Ça ne me dérange pas trop, contrairement à ce que je peux entendre. Je trouve tout à fait normal qu’il y ait des gens du cru, du pays, pour créer un état d’esprit, une identité. Quoi de mieux, pour ça, qu’avoir des joueurs d’ici? En termes de mentalité, si vous n’amenez que des mercenaires, ça ne sert pas à grand-chose. Je suis d’origine portugaise et au Portugal, dans le passé, ils ont mis en place ce genre de règlement, donc ça ne me choque pas.

La saison dernière a été marquée par des rumeurs de retards de paiements chez certains joueurs. Est-ce quelque chose sur lequel vous avez exigé une forme de rigueur et de clarté avant de vous engager avec le club ?

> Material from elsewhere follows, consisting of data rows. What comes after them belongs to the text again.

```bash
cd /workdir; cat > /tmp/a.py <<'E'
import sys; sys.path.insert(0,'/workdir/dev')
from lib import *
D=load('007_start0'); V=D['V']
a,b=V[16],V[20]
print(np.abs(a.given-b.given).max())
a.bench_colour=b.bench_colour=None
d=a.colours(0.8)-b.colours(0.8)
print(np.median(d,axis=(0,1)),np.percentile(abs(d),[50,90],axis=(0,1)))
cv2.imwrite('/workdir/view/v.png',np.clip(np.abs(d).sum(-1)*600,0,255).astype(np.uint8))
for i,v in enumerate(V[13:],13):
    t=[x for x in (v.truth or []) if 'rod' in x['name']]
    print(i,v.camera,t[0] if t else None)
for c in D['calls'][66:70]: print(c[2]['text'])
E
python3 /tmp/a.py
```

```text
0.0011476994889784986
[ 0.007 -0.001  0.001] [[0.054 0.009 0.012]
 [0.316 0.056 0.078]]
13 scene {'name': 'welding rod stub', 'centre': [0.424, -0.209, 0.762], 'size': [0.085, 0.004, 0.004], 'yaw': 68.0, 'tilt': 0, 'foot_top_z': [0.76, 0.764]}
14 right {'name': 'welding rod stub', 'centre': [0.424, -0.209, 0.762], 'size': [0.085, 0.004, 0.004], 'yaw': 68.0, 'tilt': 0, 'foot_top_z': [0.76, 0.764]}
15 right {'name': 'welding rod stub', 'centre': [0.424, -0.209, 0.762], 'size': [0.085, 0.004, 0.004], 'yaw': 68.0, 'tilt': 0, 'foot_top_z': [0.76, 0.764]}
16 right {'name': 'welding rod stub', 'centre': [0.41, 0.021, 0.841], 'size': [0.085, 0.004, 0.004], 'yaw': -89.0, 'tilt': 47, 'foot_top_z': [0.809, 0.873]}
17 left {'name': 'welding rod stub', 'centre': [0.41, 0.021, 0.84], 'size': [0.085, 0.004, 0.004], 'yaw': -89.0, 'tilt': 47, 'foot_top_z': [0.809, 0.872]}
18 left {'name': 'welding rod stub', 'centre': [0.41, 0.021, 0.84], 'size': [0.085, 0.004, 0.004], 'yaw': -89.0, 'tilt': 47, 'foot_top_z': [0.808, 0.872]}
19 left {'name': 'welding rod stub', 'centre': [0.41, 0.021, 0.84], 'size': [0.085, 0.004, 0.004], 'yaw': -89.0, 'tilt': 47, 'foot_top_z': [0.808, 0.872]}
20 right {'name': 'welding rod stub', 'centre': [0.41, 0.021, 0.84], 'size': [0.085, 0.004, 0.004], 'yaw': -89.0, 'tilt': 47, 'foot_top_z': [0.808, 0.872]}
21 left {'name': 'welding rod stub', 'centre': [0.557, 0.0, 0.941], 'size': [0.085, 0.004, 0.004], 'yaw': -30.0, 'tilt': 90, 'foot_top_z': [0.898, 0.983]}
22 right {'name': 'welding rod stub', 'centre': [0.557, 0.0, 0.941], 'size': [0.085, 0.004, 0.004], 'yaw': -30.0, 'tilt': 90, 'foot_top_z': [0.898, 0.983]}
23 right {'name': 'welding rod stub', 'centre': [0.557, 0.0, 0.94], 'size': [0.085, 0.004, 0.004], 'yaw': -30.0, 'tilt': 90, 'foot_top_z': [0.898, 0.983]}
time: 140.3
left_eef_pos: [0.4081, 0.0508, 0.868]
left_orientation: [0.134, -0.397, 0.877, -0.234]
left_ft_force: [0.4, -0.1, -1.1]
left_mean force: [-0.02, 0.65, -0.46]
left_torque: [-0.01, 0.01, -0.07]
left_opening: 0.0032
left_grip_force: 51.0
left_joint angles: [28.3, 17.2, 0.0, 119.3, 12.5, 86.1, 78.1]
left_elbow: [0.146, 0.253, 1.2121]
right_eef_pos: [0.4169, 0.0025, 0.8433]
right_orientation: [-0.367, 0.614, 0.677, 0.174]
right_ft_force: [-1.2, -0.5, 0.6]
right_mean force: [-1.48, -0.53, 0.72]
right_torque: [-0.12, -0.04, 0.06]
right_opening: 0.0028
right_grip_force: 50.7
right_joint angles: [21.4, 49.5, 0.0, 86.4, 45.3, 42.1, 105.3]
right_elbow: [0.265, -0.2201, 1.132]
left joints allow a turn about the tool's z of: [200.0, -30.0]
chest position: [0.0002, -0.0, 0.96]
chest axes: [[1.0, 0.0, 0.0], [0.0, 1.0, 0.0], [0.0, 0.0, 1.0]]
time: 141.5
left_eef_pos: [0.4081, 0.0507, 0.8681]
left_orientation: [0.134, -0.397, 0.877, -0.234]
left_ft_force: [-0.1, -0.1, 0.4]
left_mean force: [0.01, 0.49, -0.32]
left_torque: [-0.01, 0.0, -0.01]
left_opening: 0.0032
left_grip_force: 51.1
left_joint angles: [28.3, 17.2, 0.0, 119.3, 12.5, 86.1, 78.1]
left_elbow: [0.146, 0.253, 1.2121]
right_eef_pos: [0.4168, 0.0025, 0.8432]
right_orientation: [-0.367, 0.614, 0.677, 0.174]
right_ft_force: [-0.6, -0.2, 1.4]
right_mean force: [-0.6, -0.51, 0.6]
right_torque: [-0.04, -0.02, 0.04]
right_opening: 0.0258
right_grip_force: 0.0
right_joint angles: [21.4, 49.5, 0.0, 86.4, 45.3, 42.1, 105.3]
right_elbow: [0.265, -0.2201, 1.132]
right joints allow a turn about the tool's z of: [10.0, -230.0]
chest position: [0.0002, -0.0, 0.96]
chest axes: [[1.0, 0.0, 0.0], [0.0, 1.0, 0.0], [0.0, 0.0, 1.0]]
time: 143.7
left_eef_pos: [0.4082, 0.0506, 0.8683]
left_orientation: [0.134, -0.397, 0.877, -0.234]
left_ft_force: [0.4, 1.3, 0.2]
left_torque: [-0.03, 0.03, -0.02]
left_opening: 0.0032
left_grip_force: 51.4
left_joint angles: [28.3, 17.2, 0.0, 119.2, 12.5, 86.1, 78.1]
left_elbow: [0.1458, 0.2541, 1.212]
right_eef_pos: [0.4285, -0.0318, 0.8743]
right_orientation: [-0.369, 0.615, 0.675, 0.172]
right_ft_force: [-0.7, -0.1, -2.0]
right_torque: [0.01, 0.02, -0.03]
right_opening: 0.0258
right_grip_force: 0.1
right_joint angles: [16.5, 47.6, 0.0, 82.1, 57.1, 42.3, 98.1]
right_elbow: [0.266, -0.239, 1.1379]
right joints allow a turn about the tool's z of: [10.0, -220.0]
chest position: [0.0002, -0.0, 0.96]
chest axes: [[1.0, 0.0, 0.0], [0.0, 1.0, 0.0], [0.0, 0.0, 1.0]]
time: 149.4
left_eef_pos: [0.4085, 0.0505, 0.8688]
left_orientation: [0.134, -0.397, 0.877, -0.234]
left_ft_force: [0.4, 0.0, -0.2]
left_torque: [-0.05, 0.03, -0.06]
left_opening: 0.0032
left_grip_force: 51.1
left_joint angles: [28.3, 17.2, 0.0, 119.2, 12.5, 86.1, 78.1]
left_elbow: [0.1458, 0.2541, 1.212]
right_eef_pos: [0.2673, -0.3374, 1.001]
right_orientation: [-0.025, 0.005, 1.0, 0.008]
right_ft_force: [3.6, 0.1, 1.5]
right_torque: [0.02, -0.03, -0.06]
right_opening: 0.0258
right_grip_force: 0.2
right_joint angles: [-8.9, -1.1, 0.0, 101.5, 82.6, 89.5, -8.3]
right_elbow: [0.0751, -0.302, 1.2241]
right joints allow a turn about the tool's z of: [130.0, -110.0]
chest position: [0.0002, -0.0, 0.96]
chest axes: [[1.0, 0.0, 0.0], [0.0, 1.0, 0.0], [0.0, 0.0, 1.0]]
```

J’ai en ai eu vent, mais assez tardivement. Et j’ai fait en sorte auprès de ma direction que les choses se règlent. Ce n’était pas de mon fait, je n’étais pas là, mais je me devais d’intervenir. Mes joueurs, je peux les chérir, les « pourrir« , mais il faut avancer avec eux donc quand il y a une problématique comme ça, je dois me mouiller. J’ai fait ce qu’il fallait à mon niveau pour que les choses rentrent dans l’ordre. Une chose est sûre, c’est que la nouvelle feuille de route est mise en place et pour moi, c’est quelque chose de très important. Ça ne doit pas arriver.